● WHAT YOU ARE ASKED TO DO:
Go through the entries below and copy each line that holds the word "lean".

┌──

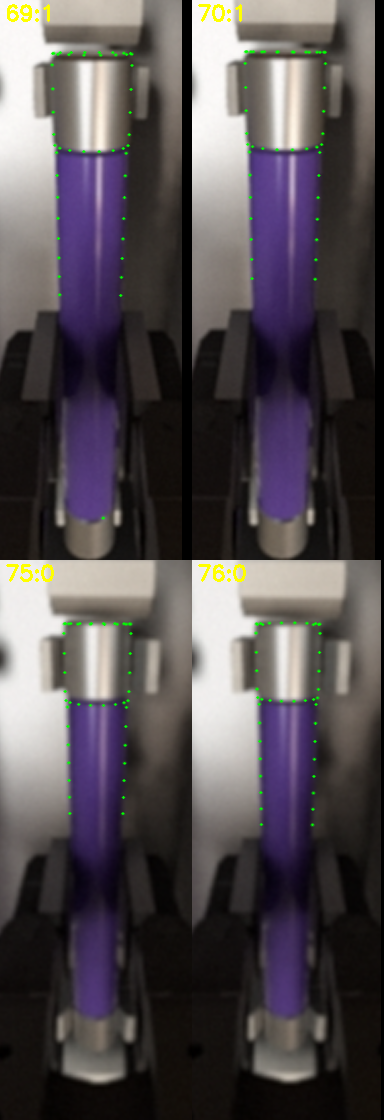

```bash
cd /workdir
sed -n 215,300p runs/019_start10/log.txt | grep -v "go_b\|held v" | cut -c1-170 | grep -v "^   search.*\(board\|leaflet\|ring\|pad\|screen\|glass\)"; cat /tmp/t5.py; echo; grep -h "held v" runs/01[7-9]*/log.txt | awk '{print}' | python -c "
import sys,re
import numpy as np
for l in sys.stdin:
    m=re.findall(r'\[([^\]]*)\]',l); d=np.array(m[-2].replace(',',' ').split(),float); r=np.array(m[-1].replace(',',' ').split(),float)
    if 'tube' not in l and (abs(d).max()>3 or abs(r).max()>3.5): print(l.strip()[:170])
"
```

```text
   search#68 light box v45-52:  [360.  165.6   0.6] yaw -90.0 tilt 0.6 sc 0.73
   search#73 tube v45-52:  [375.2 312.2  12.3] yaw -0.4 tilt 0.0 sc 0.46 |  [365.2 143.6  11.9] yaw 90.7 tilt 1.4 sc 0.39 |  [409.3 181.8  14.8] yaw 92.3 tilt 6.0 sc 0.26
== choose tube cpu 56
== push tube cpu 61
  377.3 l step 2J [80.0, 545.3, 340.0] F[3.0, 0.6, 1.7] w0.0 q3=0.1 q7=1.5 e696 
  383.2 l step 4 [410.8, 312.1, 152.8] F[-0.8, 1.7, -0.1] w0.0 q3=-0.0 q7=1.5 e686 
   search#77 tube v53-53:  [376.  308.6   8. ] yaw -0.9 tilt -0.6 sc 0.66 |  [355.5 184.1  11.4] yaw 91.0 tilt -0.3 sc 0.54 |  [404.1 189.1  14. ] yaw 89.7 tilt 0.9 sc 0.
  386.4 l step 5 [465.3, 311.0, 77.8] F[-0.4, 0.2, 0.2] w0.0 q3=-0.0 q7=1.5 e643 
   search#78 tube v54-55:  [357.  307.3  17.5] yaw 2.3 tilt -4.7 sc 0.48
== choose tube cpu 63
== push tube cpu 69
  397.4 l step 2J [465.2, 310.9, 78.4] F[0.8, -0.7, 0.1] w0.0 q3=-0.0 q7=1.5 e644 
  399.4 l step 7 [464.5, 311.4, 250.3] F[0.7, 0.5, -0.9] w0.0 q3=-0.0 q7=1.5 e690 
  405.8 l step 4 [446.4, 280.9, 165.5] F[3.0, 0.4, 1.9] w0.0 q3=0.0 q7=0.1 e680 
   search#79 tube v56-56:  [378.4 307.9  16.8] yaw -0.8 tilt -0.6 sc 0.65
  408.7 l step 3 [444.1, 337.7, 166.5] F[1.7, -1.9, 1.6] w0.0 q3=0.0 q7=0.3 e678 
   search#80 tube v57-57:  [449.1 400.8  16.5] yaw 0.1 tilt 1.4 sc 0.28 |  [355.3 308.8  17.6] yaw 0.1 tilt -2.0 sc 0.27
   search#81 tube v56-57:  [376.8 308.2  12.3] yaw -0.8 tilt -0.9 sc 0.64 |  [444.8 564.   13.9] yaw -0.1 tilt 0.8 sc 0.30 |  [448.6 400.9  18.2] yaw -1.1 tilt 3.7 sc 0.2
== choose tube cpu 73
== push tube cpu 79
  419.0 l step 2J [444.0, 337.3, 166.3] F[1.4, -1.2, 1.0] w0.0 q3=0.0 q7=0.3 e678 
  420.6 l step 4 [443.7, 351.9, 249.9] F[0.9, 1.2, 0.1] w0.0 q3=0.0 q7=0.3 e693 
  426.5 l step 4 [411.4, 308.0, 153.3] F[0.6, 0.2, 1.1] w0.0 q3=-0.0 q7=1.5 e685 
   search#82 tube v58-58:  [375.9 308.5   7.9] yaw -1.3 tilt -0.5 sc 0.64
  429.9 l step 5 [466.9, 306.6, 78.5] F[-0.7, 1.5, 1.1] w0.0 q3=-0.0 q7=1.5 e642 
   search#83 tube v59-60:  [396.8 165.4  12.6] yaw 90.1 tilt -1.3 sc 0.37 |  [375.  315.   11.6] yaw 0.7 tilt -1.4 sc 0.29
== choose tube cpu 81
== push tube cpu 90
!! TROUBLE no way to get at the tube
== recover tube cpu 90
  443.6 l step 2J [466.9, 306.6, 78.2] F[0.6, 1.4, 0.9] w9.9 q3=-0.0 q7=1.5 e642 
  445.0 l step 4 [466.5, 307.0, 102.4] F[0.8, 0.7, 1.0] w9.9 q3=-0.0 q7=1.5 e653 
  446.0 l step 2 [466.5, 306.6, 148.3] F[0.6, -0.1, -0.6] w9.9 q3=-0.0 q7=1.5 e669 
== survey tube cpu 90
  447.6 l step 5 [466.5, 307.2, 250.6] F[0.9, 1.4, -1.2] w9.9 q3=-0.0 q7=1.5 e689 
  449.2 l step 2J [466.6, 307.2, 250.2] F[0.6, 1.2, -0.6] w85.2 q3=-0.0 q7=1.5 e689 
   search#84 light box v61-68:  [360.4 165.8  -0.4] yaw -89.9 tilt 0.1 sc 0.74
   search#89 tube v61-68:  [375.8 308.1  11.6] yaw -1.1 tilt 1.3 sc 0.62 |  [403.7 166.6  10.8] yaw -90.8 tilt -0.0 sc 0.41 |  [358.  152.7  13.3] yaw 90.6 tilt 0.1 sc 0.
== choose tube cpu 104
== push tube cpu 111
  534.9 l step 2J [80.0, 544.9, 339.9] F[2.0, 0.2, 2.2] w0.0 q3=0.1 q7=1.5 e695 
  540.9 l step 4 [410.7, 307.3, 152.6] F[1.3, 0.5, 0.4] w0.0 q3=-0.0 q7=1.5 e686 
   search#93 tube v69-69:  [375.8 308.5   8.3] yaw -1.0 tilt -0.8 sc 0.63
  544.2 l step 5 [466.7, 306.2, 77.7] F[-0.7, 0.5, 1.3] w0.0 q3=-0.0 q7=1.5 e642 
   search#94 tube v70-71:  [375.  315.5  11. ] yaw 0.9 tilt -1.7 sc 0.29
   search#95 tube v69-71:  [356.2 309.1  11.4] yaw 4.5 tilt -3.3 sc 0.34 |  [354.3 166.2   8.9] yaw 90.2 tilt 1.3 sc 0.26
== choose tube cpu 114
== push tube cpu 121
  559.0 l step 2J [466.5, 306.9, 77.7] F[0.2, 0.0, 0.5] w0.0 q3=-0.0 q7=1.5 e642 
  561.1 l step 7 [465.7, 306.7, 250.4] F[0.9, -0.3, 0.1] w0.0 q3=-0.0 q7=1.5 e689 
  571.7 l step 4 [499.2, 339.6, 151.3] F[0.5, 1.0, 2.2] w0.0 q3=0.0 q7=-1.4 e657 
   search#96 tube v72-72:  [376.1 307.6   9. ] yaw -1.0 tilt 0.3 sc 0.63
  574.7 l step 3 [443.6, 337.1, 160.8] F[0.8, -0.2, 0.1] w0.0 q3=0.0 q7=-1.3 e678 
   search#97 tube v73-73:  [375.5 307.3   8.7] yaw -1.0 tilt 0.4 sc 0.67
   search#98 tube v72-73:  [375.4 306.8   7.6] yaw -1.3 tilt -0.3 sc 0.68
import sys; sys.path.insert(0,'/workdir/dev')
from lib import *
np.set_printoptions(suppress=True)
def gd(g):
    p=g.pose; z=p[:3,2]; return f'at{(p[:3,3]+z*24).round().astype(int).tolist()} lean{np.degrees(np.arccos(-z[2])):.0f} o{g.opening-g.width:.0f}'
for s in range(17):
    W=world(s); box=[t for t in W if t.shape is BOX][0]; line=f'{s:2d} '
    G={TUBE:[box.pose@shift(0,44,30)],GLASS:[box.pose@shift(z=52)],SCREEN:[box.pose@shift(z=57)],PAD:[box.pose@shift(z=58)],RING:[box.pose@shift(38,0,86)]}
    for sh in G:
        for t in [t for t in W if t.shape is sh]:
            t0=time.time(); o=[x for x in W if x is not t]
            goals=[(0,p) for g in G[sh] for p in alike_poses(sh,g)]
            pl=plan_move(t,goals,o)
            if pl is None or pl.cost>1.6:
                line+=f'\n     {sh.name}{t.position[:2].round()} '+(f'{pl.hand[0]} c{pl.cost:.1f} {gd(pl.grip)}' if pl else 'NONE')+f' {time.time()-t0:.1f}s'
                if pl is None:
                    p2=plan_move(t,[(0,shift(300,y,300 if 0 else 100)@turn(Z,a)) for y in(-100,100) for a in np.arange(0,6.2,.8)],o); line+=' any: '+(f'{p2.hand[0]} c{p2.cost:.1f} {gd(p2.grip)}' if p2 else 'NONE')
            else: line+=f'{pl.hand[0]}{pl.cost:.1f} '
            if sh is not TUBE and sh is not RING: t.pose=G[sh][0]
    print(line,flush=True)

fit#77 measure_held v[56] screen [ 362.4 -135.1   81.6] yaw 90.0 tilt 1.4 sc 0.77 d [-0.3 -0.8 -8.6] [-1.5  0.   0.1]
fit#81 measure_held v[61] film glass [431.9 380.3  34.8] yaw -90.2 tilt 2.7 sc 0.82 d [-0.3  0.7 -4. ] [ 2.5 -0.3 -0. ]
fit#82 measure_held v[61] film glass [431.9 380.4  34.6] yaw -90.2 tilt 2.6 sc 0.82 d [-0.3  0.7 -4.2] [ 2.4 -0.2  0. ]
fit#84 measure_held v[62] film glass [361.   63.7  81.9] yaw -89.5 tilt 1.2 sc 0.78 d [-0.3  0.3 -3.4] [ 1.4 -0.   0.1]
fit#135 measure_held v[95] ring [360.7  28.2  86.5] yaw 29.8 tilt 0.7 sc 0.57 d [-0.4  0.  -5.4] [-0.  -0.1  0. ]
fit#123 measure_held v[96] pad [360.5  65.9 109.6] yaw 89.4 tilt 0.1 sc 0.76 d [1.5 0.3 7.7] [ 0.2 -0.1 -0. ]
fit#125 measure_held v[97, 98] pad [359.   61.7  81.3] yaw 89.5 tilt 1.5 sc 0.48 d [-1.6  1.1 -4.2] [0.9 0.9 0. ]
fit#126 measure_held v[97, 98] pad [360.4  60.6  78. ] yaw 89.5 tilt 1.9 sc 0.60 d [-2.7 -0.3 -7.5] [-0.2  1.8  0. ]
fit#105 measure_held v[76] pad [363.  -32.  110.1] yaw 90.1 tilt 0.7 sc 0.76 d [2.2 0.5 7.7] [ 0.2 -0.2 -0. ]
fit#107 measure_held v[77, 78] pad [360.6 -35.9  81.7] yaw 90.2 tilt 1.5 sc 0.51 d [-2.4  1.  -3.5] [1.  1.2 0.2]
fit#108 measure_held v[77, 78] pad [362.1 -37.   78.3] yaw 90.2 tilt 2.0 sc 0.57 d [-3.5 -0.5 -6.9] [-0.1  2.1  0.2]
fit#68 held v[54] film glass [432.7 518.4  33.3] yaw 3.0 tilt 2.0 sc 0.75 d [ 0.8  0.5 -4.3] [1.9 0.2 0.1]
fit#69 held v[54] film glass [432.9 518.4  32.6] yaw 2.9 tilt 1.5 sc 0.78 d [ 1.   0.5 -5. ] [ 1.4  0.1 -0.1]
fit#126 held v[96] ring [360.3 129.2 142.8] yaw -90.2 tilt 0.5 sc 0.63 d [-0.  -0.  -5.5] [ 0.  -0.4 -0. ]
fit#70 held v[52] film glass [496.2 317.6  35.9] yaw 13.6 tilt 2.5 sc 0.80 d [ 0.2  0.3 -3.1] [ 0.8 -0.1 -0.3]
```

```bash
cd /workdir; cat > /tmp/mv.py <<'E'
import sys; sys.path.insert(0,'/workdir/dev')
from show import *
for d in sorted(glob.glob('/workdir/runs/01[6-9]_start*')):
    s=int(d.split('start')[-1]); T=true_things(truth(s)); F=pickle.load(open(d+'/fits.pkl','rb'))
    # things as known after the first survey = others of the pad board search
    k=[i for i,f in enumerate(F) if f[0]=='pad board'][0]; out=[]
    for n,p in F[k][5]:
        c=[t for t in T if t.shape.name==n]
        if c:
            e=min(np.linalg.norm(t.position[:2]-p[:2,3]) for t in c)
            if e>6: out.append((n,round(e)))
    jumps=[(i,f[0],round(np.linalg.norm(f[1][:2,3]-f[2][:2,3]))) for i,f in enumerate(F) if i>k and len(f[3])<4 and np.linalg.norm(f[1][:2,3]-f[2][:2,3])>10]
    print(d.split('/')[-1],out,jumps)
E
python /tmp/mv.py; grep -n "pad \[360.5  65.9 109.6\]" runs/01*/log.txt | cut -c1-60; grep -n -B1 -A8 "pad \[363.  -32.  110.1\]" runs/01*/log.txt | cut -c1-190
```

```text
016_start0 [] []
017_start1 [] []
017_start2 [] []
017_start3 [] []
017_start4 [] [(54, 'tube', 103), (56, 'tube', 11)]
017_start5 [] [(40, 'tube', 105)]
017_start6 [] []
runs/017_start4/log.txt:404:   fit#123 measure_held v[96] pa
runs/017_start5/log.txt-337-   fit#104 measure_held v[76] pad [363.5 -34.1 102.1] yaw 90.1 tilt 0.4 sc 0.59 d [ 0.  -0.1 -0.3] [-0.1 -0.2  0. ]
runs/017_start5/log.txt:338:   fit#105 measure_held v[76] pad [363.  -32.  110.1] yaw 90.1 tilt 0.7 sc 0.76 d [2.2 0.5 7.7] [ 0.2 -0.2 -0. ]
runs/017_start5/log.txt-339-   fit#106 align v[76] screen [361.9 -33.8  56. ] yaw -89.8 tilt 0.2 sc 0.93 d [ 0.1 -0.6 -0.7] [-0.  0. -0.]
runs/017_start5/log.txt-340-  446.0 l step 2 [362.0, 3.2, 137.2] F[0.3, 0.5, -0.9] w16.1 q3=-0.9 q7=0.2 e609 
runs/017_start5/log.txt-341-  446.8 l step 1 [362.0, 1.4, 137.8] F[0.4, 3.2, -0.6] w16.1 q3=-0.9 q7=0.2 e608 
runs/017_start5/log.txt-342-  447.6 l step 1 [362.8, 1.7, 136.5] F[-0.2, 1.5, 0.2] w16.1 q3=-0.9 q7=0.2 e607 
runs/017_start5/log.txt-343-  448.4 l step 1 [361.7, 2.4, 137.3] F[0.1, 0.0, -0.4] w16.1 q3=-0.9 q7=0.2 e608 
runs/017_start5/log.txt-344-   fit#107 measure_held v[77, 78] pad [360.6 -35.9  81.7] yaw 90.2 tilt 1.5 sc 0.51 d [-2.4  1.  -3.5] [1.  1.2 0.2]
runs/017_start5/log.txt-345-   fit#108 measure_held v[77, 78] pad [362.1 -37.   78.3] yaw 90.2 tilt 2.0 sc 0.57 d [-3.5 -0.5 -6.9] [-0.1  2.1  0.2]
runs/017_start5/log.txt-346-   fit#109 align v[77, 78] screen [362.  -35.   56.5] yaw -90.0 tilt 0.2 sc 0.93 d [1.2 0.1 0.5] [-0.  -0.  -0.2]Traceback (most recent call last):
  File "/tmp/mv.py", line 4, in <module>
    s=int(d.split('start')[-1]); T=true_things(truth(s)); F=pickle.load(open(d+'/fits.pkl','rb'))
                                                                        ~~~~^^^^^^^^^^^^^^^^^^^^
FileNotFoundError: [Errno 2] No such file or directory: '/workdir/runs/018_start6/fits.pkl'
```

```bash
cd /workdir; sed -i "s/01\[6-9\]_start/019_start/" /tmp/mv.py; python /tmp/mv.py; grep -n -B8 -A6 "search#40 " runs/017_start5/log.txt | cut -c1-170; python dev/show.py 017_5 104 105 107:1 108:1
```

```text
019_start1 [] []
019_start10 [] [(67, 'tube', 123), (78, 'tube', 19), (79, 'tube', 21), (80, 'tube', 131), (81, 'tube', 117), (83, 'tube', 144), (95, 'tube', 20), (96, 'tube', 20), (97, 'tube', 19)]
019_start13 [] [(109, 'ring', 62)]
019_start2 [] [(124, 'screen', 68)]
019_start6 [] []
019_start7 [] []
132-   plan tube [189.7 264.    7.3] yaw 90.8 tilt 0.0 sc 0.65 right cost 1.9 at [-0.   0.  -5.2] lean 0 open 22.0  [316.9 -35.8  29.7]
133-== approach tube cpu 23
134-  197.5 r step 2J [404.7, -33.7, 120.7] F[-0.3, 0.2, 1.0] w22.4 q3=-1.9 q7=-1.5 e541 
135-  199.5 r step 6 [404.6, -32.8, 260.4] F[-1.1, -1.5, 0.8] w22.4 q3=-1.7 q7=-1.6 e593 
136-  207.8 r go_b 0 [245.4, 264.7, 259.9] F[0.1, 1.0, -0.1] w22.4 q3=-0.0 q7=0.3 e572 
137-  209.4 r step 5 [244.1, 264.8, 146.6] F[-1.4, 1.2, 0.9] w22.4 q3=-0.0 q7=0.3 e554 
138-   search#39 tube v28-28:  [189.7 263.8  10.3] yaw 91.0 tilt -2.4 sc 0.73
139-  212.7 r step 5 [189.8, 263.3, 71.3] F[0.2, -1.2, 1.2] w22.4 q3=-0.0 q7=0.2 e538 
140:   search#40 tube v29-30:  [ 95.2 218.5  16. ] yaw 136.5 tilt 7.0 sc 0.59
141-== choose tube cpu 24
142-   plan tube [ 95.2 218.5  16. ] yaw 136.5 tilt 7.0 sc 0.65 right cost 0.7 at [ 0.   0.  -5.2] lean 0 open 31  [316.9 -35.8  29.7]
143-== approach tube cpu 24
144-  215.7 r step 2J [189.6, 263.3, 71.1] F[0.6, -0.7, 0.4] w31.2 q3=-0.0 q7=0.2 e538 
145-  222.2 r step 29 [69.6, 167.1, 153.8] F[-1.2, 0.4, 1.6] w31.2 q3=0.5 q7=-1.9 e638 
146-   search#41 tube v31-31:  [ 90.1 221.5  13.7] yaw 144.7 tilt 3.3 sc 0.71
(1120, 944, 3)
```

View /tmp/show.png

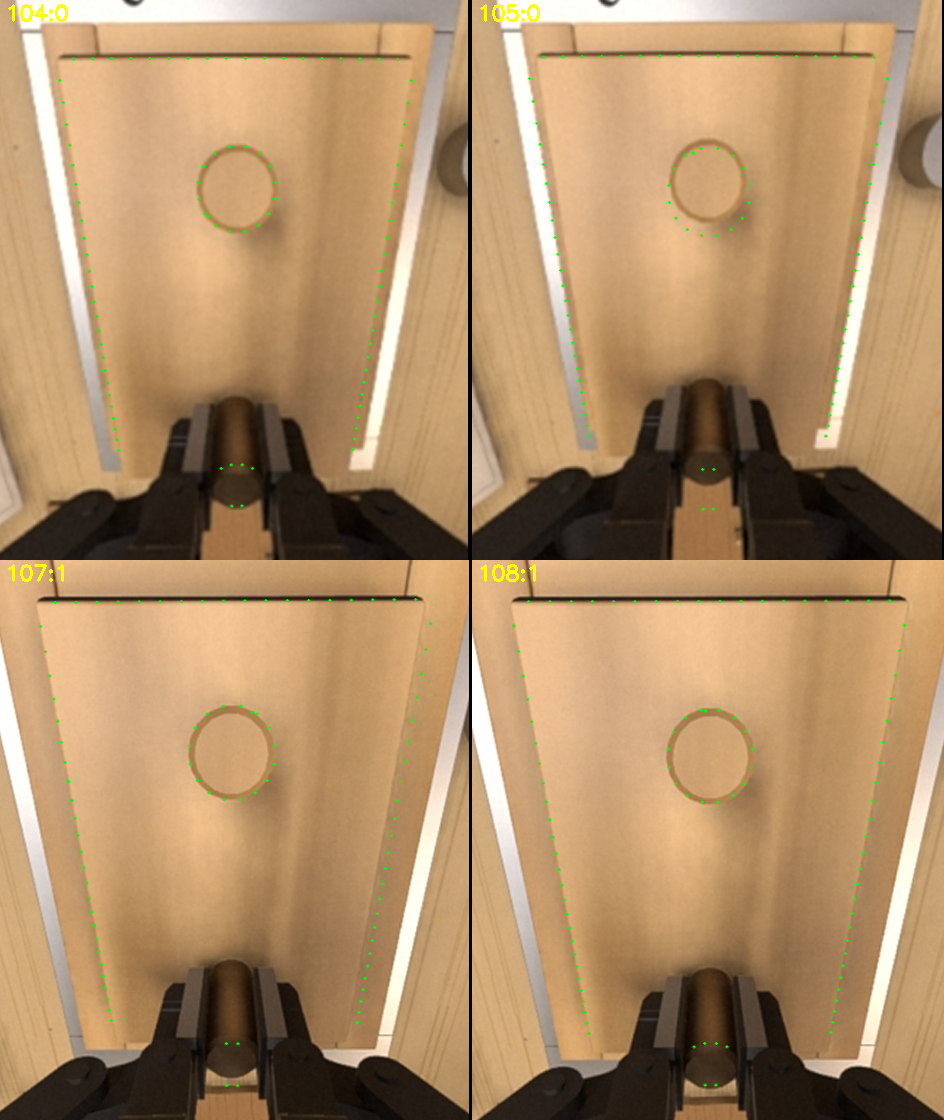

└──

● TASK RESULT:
    p=g.pose; z=p[:3,2]; return f'at{(p[:3,3]+z*24).round().astype(int).tolist()} lean{np.degrees(np.arccos(-z[2])):.0f} o{g.opening-g.width:.0f}'
132-   plan tube [189.7 264.    7.3] yaw 90.8 tilt 0.0 sc 0.65 right cost 1.9 at [-0.   0.  -5.2] lean 0 open 22.0  [316.9 -35.8  29.7]
142-   plan tube [ 95.2 218.5  16. ] yaw 136.5 tilt 7.0 sc 0.65 right cost 0.7 at [ 0.   0.  -5.2] lean 0 open 31  [316.9 -35.8  29.7]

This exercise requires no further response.